Cuando tiene que ir de viaje a Arequipa o a La Paz, para visitar a sus hijos que están allí, lo hace solo. Es su esposa doña Juana quien, indefectiblemente, se queda para seguir con la producción de los alfajores.
Cuando tiene que ir de viaje a Arequipa o a La Paz, para visitar a sus hijos que están allí, lo hace solo. Es su esposa doña Juana quien, indefectiblemente, se queda para seguir con la producción de los alfajores.
Quizá este compromiso vaya más allá que una simple transacción de producto y venta. Quizá haya en el corazón de este hombre así como en los ingredientes que utiliza una cierta pasión concentrada que hace que, en el sabor de sus alfajores, podamos encontrar la esencia de ese Puno añejo y actual, de tarde caliente y noche fría, que nos transporta, como si se tratara de un viaje, a disfrutar de un necesario gustito cada día.
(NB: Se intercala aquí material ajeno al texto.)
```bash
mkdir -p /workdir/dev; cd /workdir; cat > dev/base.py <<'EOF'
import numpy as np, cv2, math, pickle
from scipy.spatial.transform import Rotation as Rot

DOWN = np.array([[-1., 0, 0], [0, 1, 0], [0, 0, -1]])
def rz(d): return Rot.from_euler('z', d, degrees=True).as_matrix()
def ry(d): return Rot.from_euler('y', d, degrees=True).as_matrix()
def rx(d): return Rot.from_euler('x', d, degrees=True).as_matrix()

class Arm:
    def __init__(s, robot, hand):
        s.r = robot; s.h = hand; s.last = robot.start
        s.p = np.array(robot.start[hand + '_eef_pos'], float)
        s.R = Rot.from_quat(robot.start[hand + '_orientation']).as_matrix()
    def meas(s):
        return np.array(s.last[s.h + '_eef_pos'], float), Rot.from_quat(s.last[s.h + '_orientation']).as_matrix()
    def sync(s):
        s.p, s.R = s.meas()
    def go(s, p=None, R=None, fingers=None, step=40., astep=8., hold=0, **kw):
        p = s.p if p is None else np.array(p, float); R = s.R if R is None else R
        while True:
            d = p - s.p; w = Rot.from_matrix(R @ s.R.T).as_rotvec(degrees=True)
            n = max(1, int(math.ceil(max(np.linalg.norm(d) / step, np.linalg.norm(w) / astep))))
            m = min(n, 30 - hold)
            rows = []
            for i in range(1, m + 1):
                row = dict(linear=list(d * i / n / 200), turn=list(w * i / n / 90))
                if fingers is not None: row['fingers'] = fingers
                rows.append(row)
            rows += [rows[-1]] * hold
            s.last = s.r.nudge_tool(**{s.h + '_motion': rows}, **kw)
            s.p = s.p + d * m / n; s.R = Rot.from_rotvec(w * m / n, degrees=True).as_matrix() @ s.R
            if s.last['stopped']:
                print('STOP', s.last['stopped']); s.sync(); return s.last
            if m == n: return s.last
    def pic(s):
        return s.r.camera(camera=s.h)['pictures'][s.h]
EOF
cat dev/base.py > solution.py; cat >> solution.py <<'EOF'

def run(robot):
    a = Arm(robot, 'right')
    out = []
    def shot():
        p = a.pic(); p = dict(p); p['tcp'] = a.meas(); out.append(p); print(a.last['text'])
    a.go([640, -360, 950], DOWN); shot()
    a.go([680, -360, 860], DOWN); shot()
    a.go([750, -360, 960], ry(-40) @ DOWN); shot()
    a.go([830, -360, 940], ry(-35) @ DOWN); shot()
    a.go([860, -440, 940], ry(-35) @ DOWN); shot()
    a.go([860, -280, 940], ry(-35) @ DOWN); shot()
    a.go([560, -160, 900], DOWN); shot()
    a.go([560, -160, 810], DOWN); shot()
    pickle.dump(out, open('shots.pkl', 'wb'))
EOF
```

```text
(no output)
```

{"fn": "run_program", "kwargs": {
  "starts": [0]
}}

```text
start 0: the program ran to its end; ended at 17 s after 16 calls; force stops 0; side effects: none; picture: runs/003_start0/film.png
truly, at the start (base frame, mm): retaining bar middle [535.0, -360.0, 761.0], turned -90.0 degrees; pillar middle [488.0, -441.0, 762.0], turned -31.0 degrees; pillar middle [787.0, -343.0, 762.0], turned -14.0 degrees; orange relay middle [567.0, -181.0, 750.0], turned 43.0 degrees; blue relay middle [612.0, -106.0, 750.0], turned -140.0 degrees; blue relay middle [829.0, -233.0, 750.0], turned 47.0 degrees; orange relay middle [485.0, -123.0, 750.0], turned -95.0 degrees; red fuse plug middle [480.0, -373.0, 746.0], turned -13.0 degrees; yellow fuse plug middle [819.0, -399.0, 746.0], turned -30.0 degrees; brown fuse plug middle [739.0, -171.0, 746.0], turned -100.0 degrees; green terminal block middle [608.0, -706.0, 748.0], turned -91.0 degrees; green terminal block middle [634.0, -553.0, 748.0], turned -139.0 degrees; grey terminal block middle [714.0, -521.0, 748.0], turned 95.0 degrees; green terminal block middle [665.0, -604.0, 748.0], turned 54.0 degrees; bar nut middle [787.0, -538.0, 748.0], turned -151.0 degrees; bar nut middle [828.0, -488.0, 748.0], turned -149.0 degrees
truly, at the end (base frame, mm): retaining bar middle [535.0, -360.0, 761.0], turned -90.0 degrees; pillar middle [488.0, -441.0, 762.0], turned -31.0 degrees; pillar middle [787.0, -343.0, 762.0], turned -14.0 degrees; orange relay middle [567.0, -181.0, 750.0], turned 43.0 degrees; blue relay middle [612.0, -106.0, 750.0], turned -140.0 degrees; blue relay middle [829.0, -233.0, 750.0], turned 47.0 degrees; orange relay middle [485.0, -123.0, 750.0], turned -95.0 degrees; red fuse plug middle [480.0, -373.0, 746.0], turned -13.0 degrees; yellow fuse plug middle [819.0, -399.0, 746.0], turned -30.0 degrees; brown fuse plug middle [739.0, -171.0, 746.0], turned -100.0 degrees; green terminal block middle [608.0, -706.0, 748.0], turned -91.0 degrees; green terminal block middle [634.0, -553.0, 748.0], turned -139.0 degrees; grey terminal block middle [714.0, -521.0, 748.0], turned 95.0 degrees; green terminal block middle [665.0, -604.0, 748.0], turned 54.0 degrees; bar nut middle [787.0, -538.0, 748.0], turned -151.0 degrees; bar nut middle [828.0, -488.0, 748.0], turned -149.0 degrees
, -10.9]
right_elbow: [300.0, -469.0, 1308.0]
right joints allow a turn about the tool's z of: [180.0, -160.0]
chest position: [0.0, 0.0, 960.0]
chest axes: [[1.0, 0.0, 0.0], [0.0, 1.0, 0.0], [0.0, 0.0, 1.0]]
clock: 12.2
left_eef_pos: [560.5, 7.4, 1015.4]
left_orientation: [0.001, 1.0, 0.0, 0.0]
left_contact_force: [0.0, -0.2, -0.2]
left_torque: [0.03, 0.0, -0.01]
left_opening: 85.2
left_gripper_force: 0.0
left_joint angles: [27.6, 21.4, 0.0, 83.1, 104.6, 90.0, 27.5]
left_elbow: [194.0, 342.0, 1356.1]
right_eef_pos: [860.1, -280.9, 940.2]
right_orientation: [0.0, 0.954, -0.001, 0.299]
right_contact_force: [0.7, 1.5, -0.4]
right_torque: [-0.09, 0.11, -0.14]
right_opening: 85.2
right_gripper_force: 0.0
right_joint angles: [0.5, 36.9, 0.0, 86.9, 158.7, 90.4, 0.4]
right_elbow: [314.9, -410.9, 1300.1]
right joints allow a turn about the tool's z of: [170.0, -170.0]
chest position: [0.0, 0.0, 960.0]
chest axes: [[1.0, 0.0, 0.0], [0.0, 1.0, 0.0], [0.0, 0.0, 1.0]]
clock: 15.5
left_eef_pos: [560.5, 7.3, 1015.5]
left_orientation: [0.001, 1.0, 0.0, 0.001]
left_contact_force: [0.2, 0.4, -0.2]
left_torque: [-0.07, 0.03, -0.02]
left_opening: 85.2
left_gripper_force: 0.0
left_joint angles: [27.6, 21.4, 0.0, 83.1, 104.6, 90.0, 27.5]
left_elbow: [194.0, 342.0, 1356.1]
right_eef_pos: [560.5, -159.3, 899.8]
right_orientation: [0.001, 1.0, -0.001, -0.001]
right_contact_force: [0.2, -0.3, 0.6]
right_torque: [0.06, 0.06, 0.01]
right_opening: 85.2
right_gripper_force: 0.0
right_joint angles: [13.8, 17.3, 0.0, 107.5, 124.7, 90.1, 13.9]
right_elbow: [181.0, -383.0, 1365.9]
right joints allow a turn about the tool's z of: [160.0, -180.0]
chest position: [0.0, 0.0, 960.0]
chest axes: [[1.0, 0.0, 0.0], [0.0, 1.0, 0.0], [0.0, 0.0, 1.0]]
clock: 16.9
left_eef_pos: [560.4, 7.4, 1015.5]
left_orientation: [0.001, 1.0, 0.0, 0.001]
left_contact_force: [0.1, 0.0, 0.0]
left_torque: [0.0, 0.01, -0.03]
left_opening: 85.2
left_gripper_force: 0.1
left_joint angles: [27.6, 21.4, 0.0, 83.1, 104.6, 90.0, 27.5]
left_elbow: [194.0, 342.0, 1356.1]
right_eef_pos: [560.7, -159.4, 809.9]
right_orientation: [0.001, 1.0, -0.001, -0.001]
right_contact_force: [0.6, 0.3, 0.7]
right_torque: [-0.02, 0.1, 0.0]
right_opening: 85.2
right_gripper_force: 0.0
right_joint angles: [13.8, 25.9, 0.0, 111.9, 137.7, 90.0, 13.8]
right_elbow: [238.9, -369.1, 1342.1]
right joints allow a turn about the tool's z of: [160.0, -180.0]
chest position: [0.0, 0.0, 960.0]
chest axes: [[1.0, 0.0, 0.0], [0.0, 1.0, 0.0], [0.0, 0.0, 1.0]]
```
Por eso podemos decir que quien no ha comido un alfajor “Crema de Oro” no conoce el sabor de Puno.
Y eso es suficiente y bastante. A don Pablito no le hace falta toda esa maquinaria mercantil y mediática dirigida por intereses privados que ensalza el boom gastronómico peruano –en verdad solo limeño– del que tanto se habla en los últimos años, sencillamente porque sus alfajores no pasan de moda y se han insertado en la tradición de la ciudad desde hace más de 50 años, sin traicionar su calidad ni su convicción de endulzar y generar placer en quienes los comen. La sabiduría del sabor. Ya ni siquiera la competencia preocupa. La gente se queja de los otros alfajoreros porque no se igualan a estos.
Un secreto.- Don Pablito dice que sus alfajores adquieren un sabor distinto, “mucho más rico”, si se guardan de un día para otro. “Pero solo un día”, precisa. Parece ser que de esta forma absorben el clima frígido de la ciudad, lo que hace que se revistan de cierto sabor que los hace más deliciosos. “Y hay que comerlos con cafecito o con té”, recomienda.